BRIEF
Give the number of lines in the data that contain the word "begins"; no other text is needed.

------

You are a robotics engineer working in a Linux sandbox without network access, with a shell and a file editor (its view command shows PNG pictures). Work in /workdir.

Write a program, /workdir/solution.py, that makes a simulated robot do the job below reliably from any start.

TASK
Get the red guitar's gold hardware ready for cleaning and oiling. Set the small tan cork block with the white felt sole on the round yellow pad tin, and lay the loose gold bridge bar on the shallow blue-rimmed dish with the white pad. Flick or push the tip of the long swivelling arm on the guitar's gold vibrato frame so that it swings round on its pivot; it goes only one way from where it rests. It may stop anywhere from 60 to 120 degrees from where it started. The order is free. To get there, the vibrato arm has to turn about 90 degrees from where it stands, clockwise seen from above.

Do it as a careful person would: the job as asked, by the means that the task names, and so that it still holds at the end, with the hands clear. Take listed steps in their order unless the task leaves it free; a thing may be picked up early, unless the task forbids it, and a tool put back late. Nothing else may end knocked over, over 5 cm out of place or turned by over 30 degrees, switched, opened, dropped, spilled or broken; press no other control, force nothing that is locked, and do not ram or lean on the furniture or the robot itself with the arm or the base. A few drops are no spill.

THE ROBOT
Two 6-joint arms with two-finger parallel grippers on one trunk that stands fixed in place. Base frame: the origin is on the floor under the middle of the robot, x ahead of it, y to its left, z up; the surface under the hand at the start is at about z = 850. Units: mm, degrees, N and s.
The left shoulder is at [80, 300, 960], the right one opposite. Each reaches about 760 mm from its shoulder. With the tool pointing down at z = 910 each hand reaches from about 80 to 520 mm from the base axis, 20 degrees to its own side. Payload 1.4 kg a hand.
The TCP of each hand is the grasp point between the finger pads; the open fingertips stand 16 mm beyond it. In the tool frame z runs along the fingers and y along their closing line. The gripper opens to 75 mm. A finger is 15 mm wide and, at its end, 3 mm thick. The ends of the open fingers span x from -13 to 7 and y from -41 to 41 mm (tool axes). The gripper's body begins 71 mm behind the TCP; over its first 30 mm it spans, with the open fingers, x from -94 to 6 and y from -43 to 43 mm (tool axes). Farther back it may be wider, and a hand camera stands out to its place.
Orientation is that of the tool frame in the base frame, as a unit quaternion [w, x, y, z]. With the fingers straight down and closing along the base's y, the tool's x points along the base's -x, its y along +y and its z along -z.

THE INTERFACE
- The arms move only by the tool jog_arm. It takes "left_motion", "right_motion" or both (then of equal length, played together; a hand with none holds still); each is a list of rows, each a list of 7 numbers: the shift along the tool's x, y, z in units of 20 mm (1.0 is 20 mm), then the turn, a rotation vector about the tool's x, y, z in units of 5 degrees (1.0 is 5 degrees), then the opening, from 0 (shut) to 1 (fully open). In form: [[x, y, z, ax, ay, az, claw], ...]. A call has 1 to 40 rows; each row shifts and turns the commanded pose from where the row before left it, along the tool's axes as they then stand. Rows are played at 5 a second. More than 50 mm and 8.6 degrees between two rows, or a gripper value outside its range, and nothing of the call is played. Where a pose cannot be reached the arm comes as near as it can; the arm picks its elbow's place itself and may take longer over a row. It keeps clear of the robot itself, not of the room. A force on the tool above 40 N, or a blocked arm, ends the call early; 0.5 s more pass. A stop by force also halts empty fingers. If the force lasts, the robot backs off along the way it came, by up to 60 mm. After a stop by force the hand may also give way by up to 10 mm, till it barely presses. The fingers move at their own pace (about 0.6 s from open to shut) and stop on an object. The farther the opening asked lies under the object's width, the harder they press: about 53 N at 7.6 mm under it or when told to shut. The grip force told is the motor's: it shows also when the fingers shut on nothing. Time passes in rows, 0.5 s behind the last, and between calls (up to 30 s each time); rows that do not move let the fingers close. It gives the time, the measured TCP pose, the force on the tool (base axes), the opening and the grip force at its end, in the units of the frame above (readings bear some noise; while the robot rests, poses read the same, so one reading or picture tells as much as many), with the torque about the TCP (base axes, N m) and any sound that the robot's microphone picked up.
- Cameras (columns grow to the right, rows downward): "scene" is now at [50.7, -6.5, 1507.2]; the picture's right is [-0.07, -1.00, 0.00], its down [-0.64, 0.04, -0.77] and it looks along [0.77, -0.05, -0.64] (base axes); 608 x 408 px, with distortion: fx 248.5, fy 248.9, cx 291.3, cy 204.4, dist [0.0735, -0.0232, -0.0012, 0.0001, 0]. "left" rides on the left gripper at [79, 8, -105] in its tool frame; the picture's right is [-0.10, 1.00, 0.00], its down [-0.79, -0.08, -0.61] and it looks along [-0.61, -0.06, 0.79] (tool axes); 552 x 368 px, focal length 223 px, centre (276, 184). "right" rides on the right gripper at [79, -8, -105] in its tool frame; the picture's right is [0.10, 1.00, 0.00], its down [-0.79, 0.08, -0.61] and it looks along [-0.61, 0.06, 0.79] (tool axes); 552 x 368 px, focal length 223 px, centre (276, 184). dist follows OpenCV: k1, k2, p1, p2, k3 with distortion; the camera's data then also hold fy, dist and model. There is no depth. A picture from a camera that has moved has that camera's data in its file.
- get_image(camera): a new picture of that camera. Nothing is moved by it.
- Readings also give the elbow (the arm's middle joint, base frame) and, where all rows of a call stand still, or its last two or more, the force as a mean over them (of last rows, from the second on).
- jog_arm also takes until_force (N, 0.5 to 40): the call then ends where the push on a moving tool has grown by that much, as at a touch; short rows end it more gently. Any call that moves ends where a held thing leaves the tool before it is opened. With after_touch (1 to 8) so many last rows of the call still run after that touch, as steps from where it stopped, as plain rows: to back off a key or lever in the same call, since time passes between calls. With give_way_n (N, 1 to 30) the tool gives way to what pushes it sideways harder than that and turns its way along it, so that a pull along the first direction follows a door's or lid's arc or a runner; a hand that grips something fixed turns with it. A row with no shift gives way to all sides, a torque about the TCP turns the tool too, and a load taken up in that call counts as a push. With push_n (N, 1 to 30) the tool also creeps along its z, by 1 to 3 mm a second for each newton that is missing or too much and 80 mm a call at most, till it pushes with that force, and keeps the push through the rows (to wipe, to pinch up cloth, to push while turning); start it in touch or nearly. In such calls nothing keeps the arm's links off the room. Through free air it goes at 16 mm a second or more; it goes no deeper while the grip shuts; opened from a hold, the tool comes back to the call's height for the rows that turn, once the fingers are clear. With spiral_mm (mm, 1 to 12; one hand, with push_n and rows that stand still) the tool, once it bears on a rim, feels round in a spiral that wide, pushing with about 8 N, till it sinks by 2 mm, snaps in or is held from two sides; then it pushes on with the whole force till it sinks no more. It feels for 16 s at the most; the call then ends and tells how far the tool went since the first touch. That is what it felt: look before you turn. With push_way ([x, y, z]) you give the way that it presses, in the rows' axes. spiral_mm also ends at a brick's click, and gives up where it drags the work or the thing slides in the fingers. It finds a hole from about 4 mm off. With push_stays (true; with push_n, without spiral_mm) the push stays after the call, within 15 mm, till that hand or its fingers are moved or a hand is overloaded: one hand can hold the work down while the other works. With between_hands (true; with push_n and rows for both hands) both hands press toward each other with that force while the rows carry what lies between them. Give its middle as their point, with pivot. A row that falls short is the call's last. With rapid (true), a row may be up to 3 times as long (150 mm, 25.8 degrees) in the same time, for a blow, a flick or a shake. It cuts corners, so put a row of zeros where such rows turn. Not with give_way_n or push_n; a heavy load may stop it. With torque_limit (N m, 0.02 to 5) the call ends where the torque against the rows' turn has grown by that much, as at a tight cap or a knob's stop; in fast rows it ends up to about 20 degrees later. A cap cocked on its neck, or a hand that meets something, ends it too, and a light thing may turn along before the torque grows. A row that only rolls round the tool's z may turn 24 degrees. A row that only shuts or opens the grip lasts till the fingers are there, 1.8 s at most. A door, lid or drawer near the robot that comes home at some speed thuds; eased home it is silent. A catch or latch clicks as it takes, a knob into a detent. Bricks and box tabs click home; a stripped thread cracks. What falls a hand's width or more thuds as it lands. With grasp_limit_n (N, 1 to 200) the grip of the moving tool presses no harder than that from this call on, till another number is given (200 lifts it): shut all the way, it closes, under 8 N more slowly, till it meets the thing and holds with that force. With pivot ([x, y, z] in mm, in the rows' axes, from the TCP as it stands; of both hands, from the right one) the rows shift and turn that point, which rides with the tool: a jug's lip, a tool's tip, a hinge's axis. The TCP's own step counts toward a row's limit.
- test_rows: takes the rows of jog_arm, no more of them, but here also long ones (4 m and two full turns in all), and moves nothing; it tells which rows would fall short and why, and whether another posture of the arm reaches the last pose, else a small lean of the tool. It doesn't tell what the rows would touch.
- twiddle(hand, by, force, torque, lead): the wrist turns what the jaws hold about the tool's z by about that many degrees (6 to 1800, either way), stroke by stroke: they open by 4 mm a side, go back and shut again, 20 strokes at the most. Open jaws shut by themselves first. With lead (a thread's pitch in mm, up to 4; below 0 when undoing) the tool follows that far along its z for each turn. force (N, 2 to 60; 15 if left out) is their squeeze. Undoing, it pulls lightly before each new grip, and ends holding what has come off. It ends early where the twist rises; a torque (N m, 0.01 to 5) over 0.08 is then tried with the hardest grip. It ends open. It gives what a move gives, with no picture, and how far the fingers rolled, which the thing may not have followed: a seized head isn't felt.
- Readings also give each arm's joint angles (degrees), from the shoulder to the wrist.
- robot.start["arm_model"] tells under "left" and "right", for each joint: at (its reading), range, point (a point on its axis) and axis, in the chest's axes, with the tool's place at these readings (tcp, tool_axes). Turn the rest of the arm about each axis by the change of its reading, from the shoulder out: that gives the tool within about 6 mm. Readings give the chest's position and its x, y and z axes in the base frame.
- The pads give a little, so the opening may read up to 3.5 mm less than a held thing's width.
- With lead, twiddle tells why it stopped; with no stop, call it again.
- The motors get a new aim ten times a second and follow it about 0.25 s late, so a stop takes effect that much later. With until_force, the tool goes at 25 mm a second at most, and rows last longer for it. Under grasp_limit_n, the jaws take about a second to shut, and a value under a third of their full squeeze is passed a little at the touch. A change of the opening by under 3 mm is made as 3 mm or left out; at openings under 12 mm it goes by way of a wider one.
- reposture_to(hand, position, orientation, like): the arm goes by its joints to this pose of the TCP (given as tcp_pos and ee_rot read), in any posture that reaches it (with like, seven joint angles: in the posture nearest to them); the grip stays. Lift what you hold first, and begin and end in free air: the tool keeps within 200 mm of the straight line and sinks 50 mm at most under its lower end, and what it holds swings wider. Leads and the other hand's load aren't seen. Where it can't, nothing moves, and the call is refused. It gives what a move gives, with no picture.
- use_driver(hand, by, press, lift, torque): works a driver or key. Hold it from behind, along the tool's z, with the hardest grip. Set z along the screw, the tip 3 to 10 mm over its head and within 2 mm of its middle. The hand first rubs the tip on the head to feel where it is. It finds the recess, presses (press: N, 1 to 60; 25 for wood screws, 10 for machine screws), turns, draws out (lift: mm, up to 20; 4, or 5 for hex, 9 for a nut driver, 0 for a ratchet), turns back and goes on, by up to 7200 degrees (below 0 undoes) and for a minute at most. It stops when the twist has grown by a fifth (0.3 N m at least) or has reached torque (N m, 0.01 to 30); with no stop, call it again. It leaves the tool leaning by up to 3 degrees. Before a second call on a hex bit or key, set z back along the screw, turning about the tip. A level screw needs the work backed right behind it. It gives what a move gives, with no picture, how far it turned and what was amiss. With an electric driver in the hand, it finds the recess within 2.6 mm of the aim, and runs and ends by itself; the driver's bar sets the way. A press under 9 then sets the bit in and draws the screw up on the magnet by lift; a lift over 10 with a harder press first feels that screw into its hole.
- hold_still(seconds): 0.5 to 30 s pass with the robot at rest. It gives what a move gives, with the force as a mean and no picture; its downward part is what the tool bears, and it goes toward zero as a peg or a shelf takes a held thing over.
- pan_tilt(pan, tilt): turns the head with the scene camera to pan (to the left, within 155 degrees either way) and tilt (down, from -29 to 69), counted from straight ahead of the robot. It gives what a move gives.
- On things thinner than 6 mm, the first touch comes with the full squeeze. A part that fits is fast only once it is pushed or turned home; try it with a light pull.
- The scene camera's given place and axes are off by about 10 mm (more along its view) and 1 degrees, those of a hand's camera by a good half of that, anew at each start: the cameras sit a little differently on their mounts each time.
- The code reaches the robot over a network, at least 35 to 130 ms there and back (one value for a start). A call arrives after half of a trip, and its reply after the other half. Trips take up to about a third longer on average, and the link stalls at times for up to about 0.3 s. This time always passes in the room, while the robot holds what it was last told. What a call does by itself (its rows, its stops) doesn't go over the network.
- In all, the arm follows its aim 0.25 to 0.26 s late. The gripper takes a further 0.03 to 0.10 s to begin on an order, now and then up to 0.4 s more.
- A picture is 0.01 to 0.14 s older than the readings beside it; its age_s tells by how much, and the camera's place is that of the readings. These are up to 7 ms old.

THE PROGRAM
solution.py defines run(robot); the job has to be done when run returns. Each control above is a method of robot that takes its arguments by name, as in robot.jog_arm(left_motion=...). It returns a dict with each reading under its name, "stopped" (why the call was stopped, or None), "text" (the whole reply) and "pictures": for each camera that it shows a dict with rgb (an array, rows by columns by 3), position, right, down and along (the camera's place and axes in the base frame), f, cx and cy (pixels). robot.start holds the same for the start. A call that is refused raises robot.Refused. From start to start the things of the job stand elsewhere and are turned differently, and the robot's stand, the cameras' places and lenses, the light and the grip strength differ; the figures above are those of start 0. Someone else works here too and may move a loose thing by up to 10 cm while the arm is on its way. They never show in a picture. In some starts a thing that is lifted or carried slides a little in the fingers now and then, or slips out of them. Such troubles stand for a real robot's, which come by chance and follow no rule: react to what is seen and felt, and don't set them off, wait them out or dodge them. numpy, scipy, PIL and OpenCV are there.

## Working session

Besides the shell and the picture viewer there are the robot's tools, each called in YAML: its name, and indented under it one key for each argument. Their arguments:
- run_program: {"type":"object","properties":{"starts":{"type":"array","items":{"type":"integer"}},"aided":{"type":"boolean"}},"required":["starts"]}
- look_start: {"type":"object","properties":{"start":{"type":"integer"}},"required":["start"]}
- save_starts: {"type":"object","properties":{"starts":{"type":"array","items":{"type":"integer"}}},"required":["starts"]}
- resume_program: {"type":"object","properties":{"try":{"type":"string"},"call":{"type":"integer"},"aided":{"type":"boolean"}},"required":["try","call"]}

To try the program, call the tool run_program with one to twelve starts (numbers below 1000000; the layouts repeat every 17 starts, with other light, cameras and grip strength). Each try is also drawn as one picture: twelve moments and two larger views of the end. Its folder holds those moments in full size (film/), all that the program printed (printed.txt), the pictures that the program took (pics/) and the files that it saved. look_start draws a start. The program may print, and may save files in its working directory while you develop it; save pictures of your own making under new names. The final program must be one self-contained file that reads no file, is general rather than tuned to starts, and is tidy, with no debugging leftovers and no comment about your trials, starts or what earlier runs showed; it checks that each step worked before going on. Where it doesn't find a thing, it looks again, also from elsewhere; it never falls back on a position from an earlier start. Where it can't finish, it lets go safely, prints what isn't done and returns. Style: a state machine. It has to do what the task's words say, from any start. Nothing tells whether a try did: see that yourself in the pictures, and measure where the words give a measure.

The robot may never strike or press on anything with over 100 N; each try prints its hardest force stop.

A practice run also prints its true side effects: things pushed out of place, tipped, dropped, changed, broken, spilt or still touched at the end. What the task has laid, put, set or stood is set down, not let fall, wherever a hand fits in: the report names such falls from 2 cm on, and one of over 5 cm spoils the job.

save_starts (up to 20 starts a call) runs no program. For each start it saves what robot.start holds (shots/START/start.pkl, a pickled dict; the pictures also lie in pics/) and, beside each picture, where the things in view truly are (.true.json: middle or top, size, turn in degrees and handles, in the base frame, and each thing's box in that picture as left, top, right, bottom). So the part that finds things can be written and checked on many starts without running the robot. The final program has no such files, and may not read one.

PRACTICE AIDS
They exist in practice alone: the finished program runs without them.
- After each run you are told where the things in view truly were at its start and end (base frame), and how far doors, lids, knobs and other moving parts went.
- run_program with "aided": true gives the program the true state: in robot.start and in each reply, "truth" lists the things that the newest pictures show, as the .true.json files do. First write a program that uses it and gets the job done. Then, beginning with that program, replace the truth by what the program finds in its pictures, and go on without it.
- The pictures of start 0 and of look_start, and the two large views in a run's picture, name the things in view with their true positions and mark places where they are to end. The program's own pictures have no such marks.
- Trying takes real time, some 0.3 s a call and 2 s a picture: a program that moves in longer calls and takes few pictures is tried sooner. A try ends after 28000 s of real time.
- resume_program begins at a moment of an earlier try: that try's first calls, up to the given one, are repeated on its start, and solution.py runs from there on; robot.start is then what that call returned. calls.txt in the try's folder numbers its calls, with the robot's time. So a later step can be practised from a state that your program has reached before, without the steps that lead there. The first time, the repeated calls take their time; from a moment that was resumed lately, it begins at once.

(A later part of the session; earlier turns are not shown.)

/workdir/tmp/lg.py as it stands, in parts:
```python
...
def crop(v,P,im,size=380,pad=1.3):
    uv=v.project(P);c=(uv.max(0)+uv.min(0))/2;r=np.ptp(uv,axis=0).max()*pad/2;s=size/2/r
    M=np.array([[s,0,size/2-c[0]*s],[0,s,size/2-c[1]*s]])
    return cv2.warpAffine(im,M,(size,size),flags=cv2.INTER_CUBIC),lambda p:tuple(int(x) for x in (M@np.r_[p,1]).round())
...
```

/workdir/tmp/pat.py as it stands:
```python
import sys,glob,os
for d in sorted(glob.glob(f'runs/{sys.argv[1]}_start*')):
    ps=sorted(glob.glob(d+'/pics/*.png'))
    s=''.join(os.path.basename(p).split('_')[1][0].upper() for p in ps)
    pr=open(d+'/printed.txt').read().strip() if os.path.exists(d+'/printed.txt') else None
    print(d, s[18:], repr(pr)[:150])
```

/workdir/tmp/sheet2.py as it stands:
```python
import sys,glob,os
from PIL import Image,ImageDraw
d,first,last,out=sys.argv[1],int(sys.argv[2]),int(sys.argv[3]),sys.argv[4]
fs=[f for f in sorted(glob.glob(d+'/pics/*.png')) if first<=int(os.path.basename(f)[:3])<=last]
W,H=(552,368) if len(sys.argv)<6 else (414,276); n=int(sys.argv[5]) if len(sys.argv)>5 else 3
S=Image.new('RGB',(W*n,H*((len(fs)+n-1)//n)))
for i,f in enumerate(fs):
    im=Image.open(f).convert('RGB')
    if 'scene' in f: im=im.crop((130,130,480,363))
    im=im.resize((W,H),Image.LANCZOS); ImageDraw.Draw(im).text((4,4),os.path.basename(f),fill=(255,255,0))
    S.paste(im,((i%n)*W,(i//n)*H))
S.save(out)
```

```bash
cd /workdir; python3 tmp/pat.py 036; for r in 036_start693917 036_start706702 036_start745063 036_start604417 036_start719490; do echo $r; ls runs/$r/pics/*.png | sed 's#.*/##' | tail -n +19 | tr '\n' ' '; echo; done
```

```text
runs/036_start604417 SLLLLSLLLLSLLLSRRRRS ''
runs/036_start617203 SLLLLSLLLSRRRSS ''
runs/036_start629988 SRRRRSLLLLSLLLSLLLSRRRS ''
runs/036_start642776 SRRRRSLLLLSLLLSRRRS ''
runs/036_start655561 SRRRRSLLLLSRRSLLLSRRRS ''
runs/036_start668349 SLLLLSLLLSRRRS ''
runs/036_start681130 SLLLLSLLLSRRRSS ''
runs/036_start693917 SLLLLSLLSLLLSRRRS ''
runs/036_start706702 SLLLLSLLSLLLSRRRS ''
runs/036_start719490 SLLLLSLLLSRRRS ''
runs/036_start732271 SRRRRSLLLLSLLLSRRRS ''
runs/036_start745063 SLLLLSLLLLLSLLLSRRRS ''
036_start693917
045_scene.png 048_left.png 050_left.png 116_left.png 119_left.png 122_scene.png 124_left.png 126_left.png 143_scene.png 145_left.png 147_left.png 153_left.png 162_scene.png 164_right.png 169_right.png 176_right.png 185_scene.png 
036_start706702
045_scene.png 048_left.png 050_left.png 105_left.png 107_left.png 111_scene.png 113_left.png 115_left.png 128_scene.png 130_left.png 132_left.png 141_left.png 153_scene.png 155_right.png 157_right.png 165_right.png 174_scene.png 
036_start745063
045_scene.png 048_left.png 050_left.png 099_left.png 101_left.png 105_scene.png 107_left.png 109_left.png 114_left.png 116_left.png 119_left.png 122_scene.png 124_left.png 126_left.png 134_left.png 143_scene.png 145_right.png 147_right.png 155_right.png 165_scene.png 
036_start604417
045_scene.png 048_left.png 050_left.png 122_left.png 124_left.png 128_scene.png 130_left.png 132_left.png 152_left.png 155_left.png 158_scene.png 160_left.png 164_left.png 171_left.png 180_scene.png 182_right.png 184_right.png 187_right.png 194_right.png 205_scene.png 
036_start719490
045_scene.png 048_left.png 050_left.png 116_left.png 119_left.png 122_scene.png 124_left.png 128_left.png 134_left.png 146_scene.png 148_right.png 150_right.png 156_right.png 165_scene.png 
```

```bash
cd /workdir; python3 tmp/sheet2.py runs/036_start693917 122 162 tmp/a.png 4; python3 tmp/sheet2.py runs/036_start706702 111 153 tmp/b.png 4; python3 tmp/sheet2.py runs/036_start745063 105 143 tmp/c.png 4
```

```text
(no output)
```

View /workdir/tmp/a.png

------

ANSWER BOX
2